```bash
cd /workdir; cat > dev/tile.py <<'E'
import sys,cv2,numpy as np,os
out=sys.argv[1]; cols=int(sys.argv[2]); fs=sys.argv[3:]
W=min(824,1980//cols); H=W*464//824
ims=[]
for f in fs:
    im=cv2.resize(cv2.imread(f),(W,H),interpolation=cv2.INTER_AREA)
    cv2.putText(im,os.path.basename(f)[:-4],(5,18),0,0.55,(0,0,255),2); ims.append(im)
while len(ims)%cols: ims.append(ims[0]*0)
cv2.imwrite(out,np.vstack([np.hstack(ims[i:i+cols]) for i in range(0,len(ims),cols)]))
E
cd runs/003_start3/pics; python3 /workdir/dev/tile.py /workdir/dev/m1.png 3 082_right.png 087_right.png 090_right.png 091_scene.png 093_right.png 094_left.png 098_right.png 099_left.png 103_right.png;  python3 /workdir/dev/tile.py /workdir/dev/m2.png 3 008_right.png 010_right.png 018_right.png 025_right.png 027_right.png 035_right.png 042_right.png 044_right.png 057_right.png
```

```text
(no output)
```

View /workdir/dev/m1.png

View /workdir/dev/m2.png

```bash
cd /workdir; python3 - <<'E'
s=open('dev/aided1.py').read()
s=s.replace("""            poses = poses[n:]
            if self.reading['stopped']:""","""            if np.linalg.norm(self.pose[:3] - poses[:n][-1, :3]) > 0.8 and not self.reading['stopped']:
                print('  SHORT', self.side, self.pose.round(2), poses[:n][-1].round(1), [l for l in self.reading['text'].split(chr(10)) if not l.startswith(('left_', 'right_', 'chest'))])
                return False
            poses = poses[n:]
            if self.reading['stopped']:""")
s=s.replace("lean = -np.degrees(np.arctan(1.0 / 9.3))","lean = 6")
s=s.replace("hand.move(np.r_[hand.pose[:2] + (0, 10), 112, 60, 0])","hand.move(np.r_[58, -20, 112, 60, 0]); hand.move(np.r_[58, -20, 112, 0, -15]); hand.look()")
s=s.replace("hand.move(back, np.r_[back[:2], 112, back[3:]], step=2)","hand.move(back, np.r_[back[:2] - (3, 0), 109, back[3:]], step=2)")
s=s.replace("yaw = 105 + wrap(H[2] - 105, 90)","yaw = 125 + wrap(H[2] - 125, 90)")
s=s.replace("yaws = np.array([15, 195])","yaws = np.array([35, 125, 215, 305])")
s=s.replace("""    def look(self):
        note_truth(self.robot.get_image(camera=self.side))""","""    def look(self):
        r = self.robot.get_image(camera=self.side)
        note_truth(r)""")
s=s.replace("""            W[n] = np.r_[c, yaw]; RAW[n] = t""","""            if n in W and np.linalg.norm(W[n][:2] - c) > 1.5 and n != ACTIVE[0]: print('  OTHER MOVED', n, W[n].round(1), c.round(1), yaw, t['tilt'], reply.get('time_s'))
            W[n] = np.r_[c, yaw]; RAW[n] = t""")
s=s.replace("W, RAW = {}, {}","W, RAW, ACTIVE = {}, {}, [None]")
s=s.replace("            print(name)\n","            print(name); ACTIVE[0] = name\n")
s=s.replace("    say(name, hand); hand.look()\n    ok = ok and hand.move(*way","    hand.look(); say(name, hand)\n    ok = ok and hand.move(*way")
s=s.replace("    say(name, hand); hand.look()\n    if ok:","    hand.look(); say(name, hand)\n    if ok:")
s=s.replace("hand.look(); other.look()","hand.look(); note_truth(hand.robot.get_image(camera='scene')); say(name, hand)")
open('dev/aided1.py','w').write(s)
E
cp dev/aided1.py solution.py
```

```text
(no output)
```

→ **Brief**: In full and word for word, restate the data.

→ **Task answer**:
```bash
cd /workdir; cat > dev/tile.py <<'E'
import sys,cv2,numpy as np,os
out=sys.argv[1]; cols=int(sys.argv[2]); fs=sys.argv[3:]
W=min(824,1980//cols); H=W*464//824
ims=[]
for f in fs:
    im=cv2.resize(cv2.imread(f),(W,H),interpolation=cv2.INTER_AREA)
    cv2.putText(im,os.path.basename(f)[:-4],(5,18),0,0.55,(0,0,255),2); ims.append(im)
while len(ims)%cols: ims.append(ims[0]*0)
cv2.imwrite(out,np.vstack([np.hstack(ims[i:i+cols]) for i in range(0,len(ims),cols)]))
E
cd runs/003_start3/pics; python3 /workdir/dev/tile.py /workdir/dev/m1.png 3 082_right.png 087_right.png 090_right.png 091_scene.png 093_right.png 094_left.png 098_right.png 099_left.png 103_right.png;  python3 /workdir/dev/tile.py /workdir/dev/m2.png 3 008_right.png 010_right.png 018_right.png 025_right.png 027_right.png 035_right.png 042_right.png 044_right.png 057_right.png
```

```text
(no output)
```

View /workdir/dev/m1.png

View /workdir/dev/m2.png

```bash
cd /workdir; python3 - <<'E'
s=open('dev/aided1.py').read()
s=s.replace("""            poses = poses[n:]
            if self.reading['stopped']:""","""            if np.linalg.norm(self.pose[:3] - poses[:n][-1, :3]) > 0.8 and not self.reading['stopped']:
                print('  SHORT', self.side, self.pose.round(2), poses[:n][-1].round(1), [l for l in self.reading['text'].split(chr(10)) if not l.startswith(('left_', 'right_', 'chest'))])
                return False
            poses = poses[n:]
            if self.reading['stopped']:""")
s=s.replace("lean = -np.degrees(np.arctan(1.0 / 9.3))","lean = 6")
s=s.replace("hand.move(np.r_[hand.pose[:2] + (0, 10), 112, 60, 0])","hand.move(np.r_[58, -20, 112, 60, 0]); hand.move(np.r_[58, -20, 112, 0, -15]); hand.look()")
s=s.replace("hand.move(back, np.r_[back[:2], 112, back[3:]], step=2)","hand.move(back, np.r_[back[:2] - (3, 0), 109, back[3:]], step=2)")
s=s.replace("yaw = 105 + wrap(H[2] - 105, 90)","yaw = 125 + wrap(H[2] - 125, 90)")
s=s.replace("yaws = np.array([15, 195])","yaws = np.array([35, 125, 215, 305])")
s=s.replace("""    def look(self):
        note_truth(self.robot.get_image(camera=self.side))""","""    def look(self):
        r = self.robot.get_image(camera=self.side)
        note_truth(r)""")
s=s.replace("""            W[n] = np.r_[c, yaw]; RAW[n] = t""","""            if n in W and np.linalg.norm(W[n][:2] - c) > 1.5 and n != ACTIVE[0]: print('  OTHER MOVED', n, W[n].round(1), c.round(1), yaw, t['tilt'], reply.get('time_s'))
            W[n] = np.r_[c, yaw]; RAW[n] = t""")
s=s.replace("W, RAW = {}, {}","W, RAW, ACTIVE = {}, {}, [None]")
s=s.replace("            print(name)\n","            print(name); ACTIVE[0] = name\n")
s=s.replace("    say(name, hand); hand.look()\n    ok = ok and hand.move(*way","    hand.look(); say(name, hand)\n    ok = ok and hand.move(*way")
s=s.replace("    say(name, hand); hand.look()\n    if ok:","    hand.look(); say(name, hand)\n    if ok:")
s=s.replace("hand.look(); other.look()","hand.look(); note_truth(hand.robot.get_image(camera='scene')); say(name, hand)")
open('dev/aided1.py','w').write(s)
E
cp dev/aided1.py solution.py
```

```text
(no output)
```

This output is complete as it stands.